Use torchvision transforms instead of PIL operations for solarization and gaussian blurring
Problem
When using a transform that uses lightly.transforms.gaussian_blur.GaussianBlur or lightly.transforms.solarization.RandomSolarization, e.g. DINOTransform, the input must be transformed to a PIL.Image first, because the Gaussian blur and the solarization use PIL.ImageFilter.GaussianBlur and PIL.ImageOps.solarize respectively. For training, the PIL.Image has to be transformed back to a tensor.
Background It might be beneficial to get rid of this conversion for performance purposes. Sometimes, using a different reader like pyvips/openslide/cucim is necessary to extract only a patch of an image because images are too big to fit in memory (e.g. in computational pathology or remote sensing). Here, often patches are extracted and immediately transformed to torch tensors for torchvision to transform the patches. Doing all the transforms on tensors overcomes converting to other formats, like PIL, increasing performance.

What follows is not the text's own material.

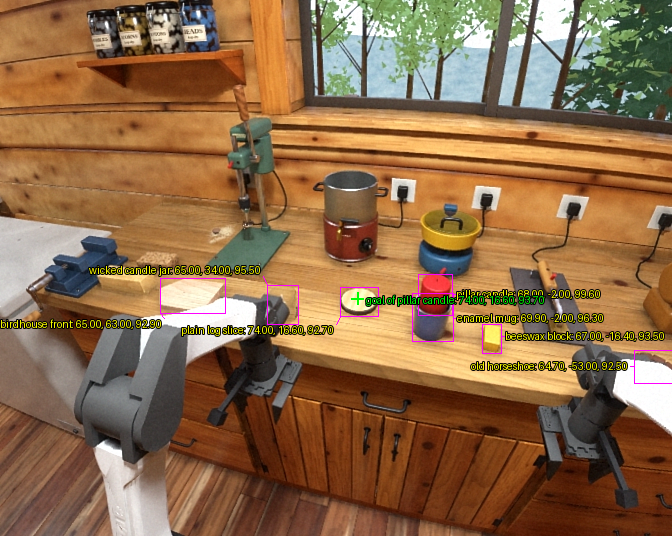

Alternative Torchvision provides seemingly fast (jitted) implementations for solarization [1] and gaussian blurring [2].
I'm not aware of any other transforms in the lightly package that rely on PIL.
References [1] implementation docs [2] implementation docs
Thanks for raising this issue!
There is a previous discussion on supporting tensors as transform inputs #791
I think we can switch to torchvision solarization and blur implementations. When making the change we should take #1052 into account and make sure we don't re-introduce a change in the blurring.